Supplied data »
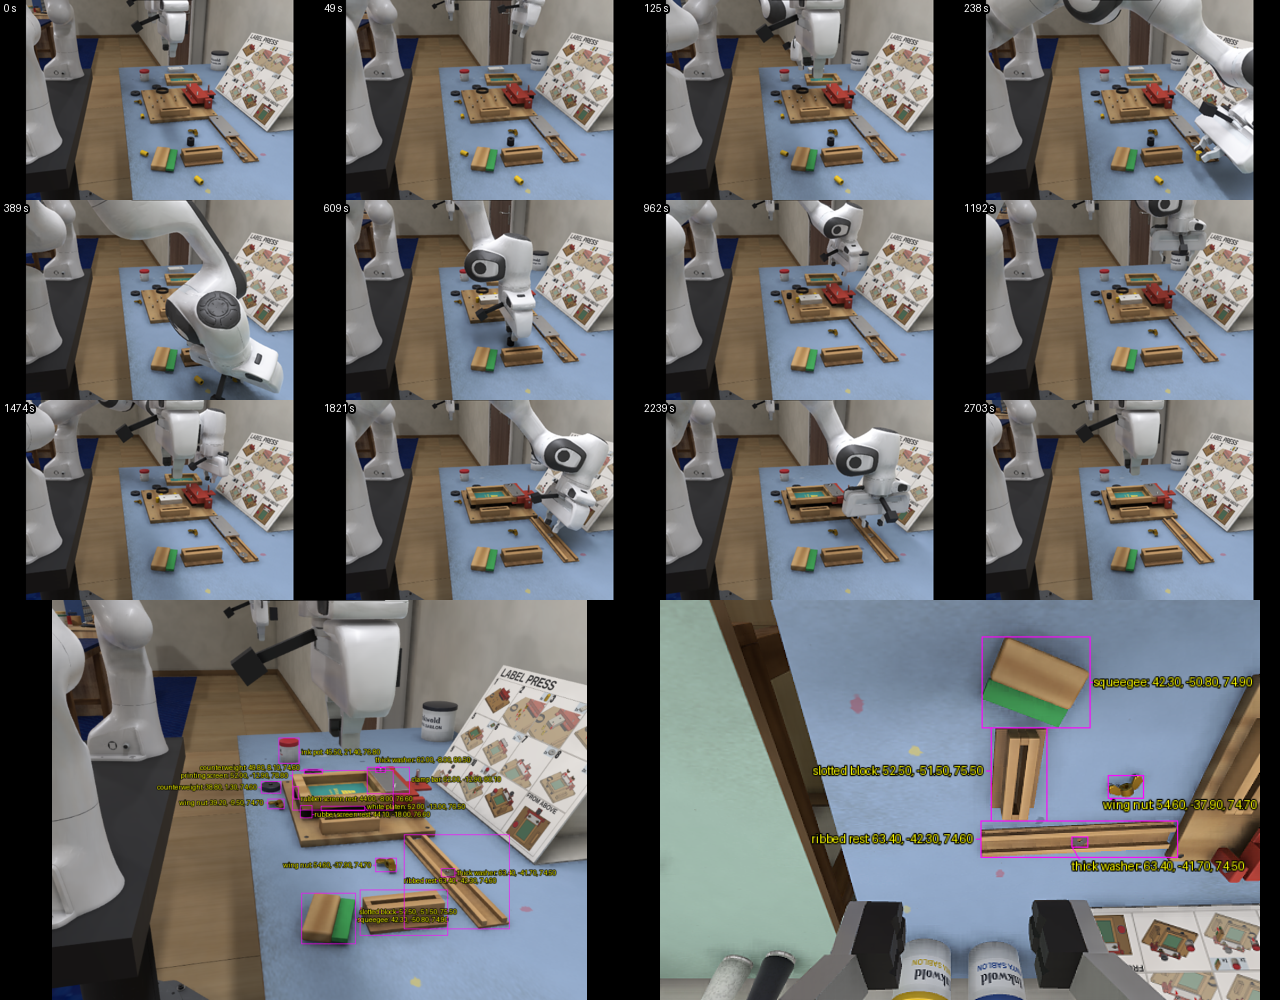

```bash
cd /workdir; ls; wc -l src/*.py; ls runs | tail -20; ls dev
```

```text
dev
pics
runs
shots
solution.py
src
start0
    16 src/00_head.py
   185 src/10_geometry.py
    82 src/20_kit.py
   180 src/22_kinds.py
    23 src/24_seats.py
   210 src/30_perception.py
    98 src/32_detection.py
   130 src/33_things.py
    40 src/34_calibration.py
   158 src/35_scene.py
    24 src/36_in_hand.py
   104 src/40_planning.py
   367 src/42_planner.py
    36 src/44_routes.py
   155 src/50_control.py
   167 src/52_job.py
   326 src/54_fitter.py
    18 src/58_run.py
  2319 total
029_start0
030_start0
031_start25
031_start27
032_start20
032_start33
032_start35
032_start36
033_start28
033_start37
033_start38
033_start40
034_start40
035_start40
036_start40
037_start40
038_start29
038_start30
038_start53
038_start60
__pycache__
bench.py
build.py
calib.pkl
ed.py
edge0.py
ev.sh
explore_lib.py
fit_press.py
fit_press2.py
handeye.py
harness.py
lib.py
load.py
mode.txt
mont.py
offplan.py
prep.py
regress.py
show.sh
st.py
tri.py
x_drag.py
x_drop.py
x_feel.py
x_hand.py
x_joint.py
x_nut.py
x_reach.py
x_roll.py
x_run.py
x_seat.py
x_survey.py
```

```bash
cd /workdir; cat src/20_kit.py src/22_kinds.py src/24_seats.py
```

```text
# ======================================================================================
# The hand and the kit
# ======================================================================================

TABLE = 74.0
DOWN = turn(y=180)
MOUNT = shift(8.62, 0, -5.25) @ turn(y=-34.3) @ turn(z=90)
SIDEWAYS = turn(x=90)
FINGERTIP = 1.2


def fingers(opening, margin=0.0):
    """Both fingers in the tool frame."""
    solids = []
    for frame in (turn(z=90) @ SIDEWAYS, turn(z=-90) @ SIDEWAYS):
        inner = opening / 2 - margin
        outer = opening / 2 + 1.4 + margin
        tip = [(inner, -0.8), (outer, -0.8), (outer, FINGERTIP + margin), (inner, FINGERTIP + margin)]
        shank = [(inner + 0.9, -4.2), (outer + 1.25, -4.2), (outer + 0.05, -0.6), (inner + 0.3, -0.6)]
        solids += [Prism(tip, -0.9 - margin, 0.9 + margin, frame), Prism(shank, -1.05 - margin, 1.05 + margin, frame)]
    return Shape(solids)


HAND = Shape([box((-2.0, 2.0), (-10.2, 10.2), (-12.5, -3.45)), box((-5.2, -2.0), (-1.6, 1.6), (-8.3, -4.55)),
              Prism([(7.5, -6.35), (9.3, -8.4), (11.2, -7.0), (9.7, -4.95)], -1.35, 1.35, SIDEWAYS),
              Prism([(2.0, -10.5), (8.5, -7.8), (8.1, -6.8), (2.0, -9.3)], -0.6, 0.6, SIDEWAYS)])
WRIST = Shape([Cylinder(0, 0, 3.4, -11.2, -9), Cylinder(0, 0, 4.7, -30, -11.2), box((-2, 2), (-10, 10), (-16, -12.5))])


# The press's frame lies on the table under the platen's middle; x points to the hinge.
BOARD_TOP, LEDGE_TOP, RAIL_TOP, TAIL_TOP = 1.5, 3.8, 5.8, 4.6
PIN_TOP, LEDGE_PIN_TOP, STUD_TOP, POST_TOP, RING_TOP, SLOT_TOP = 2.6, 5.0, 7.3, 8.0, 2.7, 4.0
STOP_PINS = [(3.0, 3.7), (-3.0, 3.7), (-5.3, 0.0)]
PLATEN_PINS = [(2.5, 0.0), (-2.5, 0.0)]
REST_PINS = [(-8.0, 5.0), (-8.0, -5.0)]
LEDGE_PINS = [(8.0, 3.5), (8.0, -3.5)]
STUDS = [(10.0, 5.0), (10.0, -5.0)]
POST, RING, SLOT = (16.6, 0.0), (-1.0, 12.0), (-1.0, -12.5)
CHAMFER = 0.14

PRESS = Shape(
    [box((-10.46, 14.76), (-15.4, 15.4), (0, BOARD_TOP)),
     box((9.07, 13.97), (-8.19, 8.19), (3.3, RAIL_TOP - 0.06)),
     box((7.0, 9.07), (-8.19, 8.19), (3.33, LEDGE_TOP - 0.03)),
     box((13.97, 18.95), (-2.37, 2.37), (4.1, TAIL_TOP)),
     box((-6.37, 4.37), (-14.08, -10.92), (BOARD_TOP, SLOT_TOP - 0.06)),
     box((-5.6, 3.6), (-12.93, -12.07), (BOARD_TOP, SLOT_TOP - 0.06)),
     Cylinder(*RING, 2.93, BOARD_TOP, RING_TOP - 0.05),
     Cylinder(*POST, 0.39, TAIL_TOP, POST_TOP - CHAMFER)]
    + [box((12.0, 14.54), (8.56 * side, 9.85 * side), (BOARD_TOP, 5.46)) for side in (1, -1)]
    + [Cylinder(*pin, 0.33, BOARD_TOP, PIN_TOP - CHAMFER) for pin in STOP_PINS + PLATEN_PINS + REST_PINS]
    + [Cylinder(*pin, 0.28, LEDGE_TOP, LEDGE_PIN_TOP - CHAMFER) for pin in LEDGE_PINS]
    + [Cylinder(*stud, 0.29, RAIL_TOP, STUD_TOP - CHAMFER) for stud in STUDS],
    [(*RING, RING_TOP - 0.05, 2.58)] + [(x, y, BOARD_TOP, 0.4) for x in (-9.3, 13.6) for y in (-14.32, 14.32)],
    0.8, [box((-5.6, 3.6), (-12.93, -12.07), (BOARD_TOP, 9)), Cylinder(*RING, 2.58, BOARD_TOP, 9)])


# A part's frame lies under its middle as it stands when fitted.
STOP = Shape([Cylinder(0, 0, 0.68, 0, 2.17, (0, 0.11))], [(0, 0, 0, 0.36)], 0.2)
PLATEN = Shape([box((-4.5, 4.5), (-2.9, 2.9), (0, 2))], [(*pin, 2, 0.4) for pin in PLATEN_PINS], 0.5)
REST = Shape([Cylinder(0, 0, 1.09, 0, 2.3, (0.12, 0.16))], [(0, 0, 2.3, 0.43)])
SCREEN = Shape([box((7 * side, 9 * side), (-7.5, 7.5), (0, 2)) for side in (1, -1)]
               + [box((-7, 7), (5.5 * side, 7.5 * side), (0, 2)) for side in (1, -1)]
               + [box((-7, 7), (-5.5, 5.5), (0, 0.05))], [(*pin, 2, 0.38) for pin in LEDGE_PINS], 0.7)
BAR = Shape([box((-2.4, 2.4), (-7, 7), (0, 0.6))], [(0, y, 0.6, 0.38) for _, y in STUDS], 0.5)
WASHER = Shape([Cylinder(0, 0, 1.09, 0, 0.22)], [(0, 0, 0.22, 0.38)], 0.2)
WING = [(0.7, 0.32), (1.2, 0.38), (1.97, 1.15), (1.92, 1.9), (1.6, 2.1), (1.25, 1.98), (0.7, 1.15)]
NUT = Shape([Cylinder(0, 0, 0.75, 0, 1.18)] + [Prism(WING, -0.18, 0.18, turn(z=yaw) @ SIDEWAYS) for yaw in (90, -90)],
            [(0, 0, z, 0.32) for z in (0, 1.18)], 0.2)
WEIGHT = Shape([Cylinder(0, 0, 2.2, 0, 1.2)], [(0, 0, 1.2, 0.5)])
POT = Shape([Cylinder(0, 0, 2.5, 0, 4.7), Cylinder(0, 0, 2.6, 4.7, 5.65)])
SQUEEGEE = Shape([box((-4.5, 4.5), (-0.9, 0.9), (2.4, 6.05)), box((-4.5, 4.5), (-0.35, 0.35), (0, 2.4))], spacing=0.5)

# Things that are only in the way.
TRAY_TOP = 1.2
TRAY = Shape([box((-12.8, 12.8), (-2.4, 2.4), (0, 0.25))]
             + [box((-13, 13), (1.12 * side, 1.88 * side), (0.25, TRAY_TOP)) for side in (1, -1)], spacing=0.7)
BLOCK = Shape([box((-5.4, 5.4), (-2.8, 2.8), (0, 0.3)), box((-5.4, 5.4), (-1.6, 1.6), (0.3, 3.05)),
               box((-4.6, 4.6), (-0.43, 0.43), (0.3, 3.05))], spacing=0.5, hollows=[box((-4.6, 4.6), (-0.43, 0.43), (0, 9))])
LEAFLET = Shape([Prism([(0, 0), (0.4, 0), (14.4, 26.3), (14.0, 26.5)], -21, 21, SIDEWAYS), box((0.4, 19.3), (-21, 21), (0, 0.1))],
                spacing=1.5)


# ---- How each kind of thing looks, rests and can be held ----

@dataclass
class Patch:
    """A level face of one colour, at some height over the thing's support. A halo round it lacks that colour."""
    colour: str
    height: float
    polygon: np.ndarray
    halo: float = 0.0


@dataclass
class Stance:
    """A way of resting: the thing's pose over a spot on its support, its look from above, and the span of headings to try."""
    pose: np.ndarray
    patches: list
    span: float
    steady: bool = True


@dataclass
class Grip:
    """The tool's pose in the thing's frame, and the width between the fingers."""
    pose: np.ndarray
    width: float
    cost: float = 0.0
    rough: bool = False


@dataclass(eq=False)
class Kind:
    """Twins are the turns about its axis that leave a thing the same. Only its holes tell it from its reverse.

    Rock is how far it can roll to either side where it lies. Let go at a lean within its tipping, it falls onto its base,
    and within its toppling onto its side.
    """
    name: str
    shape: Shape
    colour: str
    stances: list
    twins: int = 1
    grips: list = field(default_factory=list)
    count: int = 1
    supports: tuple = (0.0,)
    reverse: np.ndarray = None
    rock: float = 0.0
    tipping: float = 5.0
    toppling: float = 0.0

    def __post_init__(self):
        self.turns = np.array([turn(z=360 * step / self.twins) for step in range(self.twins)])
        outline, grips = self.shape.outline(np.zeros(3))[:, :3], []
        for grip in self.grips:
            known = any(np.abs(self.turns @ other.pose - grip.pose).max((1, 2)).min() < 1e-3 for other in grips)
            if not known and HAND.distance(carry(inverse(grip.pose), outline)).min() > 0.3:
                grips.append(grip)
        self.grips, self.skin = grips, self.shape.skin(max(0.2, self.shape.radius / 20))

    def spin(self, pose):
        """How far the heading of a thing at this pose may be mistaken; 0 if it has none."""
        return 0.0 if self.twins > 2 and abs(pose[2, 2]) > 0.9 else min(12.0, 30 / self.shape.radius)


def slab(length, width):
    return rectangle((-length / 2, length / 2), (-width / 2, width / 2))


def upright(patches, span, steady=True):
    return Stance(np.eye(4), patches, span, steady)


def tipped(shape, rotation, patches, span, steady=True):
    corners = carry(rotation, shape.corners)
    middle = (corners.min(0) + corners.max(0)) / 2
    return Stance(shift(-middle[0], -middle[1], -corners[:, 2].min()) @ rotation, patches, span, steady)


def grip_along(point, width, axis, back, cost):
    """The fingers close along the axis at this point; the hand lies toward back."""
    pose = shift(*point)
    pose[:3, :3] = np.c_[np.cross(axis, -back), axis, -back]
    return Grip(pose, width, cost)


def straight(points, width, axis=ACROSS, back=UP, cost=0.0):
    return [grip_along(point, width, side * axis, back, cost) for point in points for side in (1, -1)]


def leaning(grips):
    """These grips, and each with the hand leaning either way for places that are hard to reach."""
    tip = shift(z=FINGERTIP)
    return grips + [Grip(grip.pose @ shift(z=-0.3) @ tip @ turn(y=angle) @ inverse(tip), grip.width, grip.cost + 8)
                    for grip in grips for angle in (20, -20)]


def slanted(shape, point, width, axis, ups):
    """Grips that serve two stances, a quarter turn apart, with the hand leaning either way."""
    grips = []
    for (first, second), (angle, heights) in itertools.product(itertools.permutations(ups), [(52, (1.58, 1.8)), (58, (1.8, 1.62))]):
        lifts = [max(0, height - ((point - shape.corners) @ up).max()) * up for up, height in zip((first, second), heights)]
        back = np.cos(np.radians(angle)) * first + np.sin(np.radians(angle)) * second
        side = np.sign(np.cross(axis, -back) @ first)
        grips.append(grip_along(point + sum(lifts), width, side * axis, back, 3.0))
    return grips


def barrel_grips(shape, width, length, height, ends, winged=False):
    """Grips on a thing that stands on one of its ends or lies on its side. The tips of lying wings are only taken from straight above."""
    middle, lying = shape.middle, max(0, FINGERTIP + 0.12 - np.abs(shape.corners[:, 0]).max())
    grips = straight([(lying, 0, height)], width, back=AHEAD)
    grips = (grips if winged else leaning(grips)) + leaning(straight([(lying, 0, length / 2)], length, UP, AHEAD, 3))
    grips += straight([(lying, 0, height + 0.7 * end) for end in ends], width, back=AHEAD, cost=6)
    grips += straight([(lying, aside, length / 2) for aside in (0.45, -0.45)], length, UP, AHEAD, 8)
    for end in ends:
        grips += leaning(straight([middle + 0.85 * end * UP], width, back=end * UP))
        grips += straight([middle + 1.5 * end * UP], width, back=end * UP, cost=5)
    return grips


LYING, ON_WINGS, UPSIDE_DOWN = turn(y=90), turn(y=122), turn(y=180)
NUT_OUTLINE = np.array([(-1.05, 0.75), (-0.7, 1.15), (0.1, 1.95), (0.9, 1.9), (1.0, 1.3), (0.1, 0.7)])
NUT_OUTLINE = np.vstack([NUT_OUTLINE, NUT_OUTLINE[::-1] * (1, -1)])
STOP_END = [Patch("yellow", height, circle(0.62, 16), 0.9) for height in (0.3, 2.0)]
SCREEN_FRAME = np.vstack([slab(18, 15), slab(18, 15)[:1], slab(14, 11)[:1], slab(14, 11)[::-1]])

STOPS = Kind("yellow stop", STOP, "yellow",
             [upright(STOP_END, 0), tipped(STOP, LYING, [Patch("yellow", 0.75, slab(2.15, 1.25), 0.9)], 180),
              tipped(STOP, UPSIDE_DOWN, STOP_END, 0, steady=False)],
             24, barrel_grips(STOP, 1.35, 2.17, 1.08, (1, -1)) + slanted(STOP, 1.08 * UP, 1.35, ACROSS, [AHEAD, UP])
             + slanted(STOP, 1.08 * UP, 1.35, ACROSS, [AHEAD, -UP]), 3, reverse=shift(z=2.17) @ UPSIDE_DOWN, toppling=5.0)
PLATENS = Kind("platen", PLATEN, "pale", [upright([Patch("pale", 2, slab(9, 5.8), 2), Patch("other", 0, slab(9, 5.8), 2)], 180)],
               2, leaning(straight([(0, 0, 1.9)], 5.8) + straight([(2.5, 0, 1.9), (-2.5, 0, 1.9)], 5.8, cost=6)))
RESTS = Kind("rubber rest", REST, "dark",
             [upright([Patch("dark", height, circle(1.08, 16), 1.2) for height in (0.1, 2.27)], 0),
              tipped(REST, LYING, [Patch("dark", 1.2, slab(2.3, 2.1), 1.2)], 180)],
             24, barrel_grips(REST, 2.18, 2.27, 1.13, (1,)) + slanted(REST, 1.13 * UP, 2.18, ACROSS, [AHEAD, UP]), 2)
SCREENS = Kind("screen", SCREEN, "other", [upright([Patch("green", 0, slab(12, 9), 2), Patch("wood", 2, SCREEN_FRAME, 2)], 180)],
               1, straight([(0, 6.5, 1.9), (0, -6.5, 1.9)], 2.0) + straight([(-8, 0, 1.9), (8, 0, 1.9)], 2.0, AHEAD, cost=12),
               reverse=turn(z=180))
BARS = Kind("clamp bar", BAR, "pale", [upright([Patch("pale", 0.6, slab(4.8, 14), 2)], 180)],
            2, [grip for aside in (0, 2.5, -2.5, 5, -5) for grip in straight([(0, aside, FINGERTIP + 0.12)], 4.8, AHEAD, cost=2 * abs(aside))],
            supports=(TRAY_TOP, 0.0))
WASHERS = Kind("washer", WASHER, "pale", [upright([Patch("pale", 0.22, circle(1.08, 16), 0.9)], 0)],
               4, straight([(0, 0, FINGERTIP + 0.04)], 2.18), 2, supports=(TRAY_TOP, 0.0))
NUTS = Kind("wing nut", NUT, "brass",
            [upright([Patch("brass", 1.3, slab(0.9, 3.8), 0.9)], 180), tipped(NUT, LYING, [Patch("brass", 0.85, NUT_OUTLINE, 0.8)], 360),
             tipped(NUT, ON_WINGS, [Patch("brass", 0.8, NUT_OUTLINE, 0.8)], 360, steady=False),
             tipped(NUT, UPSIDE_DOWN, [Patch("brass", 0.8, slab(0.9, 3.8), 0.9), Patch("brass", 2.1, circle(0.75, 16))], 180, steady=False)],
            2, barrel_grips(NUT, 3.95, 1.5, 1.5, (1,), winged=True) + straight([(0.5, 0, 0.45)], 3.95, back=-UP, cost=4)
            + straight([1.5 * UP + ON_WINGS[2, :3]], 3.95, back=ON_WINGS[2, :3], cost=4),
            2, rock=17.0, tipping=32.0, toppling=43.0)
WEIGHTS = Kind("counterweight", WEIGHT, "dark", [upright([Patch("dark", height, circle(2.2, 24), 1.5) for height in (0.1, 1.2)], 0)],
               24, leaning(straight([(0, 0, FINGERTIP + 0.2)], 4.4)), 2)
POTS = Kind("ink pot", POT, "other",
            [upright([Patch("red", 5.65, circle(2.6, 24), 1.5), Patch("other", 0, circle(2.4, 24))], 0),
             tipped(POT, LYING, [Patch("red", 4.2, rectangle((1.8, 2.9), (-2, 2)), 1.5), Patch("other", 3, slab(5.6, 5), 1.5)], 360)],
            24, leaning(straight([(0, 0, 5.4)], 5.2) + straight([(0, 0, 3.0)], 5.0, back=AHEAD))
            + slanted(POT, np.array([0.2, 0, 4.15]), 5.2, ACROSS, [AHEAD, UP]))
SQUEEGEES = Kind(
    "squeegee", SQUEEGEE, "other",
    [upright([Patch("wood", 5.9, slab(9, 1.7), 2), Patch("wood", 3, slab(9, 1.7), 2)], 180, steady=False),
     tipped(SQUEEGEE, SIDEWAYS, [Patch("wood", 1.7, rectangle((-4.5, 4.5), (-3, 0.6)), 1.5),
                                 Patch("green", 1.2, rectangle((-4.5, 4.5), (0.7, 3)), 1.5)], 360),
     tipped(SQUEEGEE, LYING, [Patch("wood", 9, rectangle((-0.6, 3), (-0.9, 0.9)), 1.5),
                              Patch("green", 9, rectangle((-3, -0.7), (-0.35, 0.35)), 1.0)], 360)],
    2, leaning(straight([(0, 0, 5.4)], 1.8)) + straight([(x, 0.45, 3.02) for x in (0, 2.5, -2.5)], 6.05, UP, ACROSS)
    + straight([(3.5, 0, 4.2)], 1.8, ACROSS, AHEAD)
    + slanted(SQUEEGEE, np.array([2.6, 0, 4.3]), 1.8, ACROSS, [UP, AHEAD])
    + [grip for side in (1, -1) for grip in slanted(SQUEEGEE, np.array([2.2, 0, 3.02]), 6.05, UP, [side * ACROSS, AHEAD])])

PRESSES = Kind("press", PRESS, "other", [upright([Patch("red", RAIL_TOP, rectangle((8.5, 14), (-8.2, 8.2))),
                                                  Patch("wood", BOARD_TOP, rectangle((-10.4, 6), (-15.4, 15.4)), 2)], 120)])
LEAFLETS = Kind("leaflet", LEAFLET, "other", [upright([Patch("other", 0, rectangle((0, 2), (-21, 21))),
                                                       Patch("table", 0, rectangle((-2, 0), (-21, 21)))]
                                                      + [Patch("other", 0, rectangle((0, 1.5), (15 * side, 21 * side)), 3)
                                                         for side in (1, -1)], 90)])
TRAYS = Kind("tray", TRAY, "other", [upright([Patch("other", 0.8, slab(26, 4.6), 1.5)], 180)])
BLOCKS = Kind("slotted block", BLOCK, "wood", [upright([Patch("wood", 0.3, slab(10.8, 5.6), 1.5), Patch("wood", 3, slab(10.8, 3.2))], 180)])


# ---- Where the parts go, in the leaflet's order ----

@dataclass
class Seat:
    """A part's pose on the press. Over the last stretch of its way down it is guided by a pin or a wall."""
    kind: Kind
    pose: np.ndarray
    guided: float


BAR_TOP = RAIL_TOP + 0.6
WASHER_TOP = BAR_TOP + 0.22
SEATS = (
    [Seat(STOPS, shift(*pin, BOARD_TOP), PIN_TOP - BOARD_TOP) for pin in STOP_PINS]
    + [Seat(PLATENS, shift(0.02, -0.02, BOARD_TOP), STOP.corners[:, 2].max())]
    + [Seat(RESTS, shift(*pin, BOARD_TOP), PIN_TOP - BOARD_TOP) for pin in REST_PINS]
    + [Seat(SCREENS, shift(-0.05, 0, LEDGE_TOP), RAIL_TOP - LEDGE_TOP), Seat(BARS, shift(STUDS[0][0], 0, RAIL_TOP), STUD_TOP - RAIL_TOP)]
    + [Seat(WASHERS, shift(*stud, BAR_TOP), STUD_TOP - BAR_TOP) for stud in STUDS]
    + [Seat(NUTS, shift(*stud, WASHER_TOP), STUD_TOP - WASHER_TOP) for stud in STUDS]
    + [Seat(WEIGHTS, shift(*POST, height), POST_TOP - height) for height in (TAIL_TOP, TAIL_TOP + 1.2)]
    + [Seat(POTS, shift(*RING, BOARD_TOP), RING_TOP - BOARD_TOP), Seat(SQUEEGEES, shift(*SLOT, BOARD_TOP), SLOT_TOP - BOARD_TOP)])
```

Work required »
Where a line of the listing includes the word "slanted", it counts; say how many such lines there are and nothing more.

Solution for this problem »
7